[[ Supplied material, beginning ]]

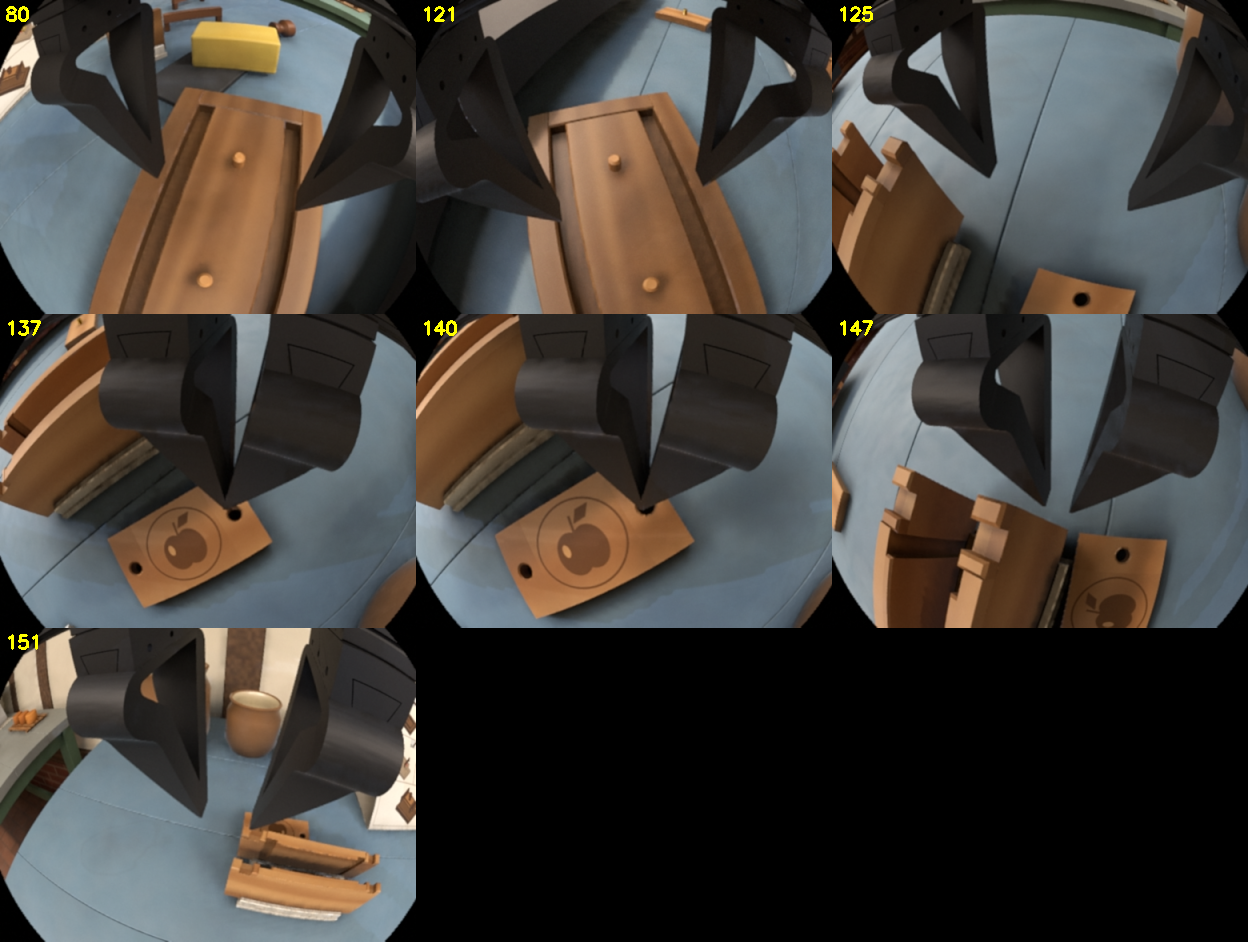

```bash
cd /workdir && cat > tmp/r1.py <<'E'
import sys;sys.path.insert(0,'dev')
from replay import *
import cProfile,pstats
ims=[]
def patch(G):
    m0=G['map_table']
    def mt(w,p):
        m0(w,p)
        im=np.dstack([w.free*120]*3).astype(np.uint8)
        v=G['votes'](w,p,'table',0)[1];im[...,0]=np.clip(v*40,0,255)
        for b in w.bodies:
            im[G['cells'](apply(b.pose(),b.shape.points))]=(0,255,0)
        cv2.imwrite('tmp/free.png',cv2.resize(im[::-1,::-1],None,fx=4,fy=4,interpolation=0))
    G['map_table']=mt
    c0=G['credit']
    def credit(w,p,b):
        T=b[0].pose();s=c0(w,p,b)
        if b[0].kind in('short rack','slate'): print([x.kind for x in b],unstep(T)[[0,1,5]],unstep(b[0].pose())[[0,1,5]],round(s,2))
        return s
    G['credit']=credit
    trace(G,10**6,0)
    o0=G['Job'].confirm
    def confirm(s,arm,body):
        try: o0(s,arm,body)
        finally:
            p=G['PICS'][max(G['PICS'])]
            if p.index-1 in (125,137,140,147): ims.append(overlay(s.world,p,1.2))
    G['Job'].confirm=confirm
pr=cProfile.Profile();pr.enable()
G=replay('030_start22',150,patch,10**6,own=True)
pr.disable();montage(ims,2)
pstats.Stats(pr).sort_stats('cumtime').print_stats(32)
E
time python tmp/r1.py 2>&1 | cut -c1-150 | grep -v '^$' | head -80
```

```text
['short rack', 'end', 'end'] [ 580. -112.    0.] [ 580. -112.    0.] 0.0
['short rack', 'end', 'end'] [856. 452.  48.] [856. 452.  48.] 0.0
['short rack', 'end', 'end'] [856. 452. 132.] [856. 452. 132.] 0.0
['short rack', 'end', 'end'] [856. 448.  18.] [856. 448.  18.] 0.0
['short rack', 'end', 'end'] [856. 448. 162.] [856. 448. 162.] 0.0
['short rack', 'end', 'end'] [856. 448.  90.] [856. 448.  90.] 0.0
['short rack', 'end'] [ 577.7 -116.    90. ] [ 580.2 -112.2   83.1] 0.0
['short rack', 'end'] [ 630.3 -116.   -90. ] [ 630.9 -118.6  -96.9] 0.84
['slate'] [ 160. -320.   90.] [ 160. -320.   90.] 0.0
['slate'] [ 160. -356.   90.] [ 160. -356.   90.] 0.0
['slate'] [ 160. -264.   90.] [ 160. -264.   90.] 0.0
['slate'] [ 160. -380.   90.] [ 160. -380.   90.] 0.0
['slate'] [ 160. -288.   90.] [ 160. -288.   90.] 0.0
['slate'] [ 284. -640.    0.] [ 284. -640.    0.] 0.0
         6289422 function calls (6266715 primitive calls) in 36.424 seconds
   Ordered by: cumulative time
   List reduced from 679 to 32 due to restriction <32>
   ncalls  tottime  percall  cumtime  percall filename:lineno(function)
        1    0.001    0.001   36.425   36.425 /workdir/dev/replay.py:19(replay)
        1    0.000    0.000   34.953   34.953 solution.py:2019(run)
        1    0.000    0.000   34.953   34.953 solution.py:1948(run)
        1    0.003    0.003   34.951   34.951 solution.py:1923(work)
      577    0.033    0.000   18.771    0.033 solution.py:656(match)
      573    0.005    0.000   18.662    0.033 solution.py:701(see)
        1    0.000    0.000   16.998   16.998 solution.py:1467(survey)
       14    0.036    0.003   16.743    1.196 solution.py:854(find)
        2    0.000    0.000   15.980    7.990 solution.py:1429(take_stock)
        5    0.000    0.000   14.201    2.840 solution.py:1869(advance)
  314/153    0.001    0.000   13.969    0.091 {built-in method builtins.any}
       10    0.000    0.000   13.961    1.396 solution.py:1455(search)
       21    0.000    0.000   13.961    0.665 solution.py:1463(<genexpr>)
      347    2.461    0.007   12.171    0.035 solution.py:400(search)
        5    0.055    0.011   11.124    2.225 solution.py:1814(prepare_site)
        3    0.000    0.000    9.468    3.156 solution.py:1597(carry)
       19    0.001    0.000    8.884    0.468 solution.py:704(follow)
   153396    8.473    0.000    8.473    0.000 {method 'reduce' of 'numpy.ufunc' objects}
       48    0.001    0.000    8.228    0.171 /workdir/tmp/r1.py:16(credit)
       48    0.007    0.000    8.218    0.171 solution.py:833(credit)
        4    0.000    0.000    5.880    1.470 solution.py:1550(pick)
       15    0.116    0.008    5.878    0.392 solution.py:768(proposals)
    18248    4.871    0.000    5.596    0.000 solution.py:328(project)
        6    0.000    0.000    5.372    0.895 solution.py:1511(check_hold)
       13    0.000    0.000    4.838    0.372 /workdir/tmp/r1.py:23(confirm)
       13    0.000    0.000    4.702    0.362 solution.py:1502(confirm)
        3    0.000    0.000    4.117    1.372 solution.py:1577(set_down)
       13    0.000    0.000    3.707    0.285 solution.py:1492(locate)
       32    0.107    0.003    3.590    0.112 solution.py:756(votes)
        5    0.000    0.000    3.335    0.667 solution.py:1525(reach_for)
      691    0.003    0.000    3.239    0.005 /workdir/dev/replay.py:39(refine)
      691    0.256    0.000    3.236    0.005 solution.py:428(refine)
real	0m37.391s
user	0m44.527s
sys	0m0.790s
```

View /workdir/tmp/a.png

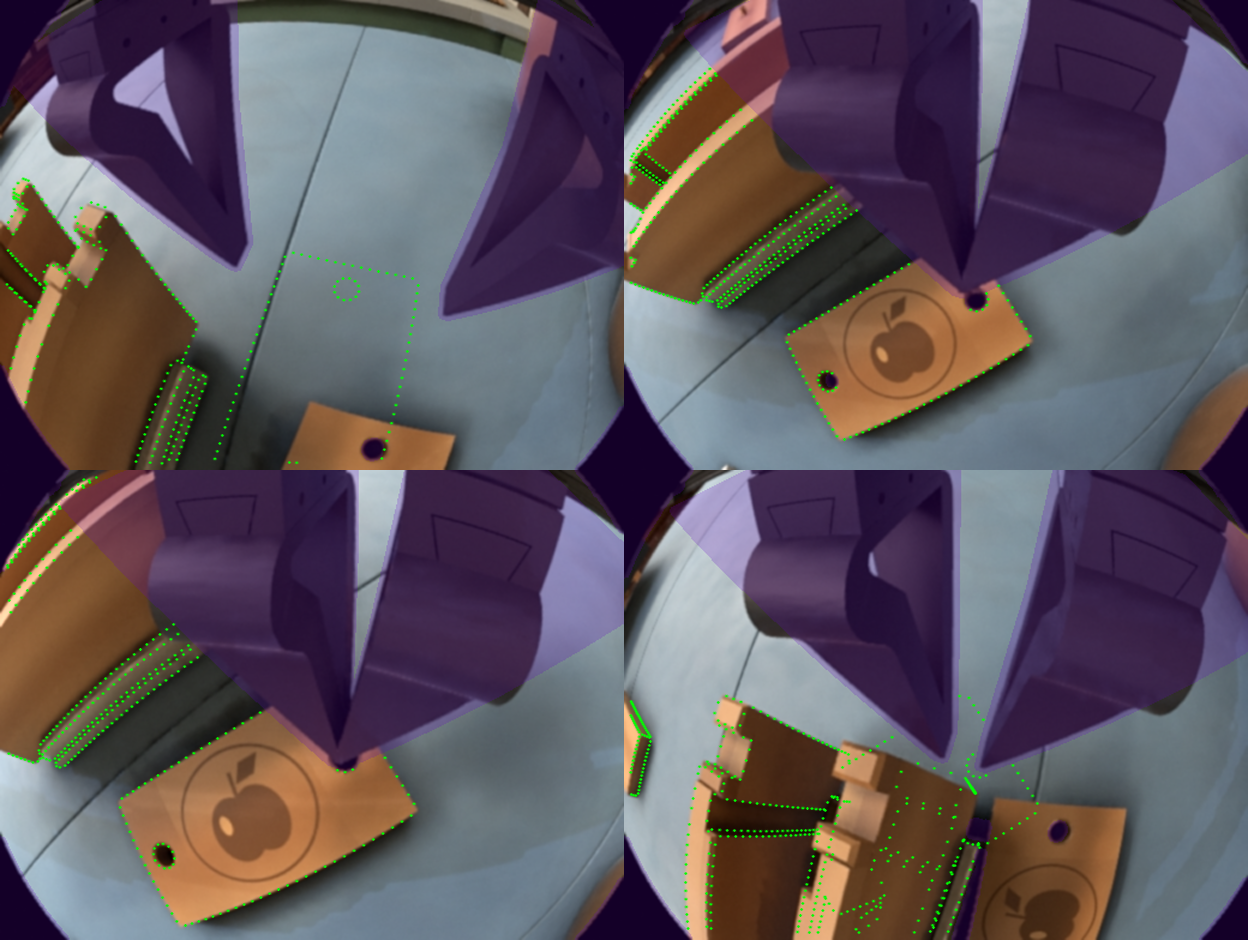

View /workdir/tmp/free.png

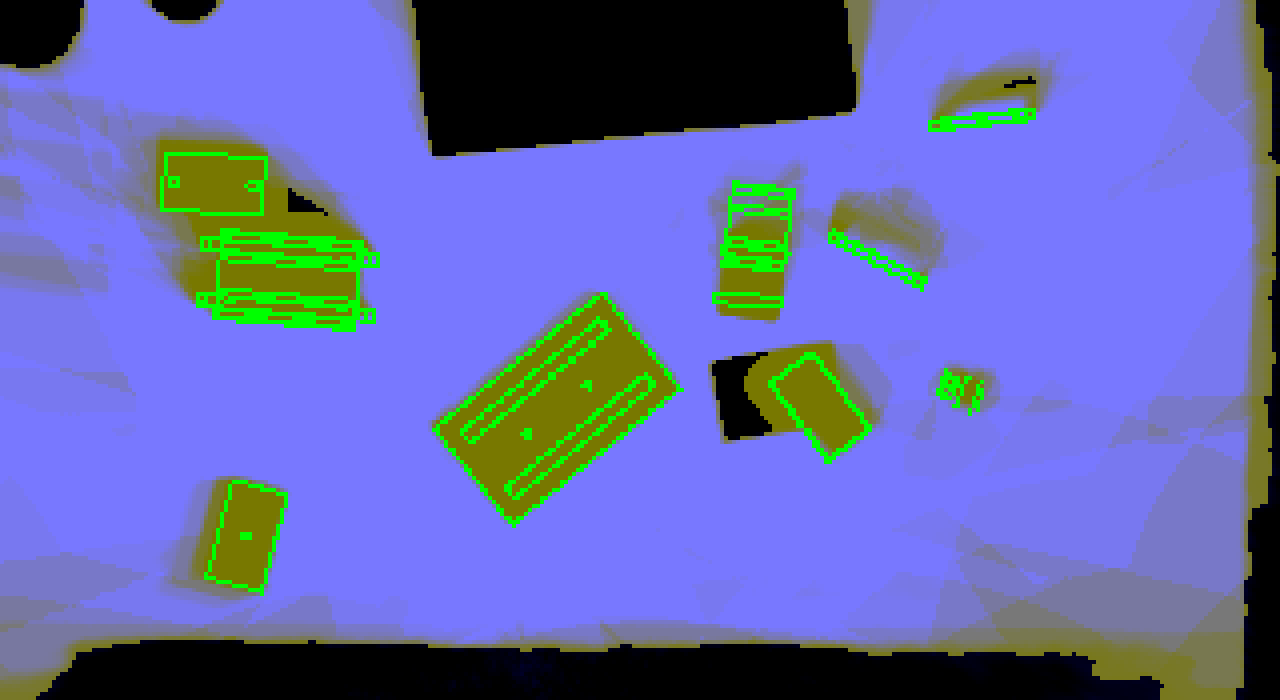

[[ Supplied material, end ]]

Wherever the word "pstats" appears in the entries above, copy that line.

import cProfile,pstats
pstats.Stats(pr).sort_stats('cumtime').print_stats(32)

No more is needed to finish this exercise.